Forse la storia della cosiddetta Riforma luterana — che è stata, in realtà, una rivoluzione: più precisamente, una rivoluzione conservatrice — se si smettesse di considerare Lutero come, appunto, essenzialmente un riformatore religioso, e lo si vedesse, una volta per tutte, sotto la dimensione fondamentale del nazionalismo tedesco. Lutero è stato colui che ha germanizzato il cristianesimo e che, per poterlo fare, ha contribuito – forse più di chiunque altro – a cristianizzare il popolo tedesco, rompendo per sempre il fondo pre-cristiano, pagano, della sua anima. E questo, sotto la spinta di un bisogno che era più di natura psicologica, anzi psicopatologica, che religiosa: il senso terrorizzante della solitudine dell’uomo, della sua impotenza, della sua abiezione radicale e irrimediabile. Per soccorrere un uomo così, totalmente solo e disperato, ci voleva un Dio che fosse costruito in proporzione: duro, incomprensibile, lontanissimo; donde il ritorno all’Antico Testamento e la rottura deliberata con la cultura umanistico-rinascimentale, pur sempre fiduciosa nella capacità dell’uomo di prende in mano il proprio destino: si pensi soltanto alla polemica sul libero arbitrio fra Lutero ed Erasmo da Rotterdam.

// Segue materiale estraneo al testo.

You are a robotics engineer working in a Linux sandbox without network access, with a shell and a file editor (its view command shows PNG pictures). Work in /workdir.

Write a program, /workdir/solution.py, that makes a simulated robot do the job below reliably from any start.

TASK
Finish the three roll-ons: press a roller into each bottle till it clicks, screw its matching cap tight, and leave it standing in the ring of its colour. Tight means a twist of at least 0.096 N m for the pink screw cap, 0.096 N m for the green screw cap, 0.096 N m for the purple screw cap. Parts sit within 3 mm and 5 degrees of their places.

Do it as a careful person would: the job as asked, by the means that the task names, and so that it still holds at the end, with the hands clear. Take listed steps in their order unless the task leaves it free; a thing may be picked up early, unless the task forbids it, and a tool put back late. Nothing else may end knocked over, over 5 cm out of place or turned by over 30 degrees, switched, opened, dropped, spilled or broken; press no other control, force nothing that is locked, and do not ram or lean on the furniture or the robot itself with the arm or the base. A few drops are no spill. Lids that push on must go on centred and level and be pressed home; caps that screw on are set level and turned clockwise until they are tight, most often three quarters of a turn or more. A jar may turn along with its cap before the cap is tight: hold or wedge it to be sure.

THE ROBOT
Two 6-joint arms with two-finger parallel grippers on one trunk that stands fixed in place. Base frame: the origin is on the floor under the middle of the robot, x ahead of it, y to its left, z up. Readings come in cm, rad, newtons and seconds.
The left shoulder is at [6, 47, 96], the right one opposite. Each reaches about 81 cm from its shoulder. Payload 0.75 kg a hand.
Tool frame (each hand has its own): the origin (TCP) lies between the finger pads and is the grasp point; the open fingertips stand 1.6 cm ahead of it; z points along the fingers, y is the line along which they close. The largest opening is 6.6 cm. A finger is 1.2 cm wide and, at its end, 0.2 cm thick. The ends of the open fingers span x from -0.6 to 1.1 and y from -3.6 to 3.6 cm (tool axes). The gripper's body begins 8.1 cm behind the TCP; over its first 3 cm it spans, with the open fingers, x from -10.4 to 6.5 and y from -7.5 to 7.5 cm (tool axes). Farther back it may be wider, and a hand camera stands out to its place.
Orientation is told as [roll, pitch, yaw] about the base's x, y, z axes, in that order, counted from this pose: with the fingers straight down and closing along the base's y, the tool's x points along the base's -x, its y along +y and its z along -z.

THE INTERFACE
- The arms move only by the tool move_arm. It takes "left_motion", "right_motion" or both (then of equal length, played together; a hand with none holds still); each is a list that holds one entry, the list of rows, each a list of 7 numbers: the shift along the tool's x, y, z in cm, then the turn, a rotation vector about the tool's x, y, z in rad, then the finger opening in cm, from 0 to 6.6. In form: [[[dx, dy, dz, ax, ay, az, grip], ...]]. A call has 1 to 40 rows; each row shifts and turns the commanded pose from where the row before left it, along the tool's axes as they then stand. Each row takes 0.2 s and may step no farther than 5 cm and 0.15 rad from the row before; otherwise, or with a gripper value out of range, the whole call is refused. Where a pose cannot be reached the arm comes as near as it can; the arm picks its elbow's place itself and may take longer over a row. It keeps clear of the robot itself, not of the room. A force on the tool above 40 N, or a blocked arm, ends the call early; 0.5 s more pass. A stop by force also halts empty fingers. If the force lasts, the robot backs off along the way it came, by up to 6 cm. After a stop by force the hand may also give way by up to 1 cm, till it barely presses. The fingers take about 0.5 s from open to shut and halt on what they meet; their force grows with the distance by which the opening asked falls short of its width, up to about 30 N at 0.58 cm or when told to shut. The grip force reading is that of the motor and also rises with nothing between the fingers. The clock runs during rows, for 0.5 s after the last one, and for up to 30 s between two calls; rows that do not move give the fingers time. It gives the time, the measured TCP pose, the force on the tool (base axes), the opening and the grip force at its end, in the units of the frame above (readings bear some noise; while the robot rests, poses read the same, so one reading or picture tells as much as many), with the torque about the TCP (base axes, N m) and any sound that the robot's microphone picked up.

D’altra parte, per germanizzare il cristianesimo, ossia per riportarlo alla sua dimensione tedesca, anti-rinascimentale, duramente agostiniana, bisognava recidere i legami con la teologia cattolica delle opere: Dio è tutto, l’uomo è niente; non ci si salva che con la fede; ma la fede è dono gratuito di Dio, dunque non ci si salva se non è Dio a salvare. Ed ecco, inevitabile, il ritorno al fondo pagano dell’anima tedesca: il destino, qui nella versione della predestinazione divina, riprende il suo posto centrale nell’antropologia e consegna l’uomo alla prospettiva di una eterna dannazione o di una eterna salvezza che non dipendono da lui, dunque lo restituisce a quell’angoscia e a quella disperazione da cui aveva preso le mosse la "riforma" luterana. Corto circuito che mostra come non sia possibile restituire all’uomo il senso del suo destino, se quel Destino gli è sottratto e messo nelle mani di un Dio corrucciato e imprevedibile. Si perde, qui, il senso più profondo di quella cristologia paolina, cui pure Lutero continuamente si richiama: l’uomo non è più figlio di Dio, torna ad essere servo e anche meno di un servo, perché a un servo non si spiega quali siano le intenzioni del padrone, ma a un figlio sì.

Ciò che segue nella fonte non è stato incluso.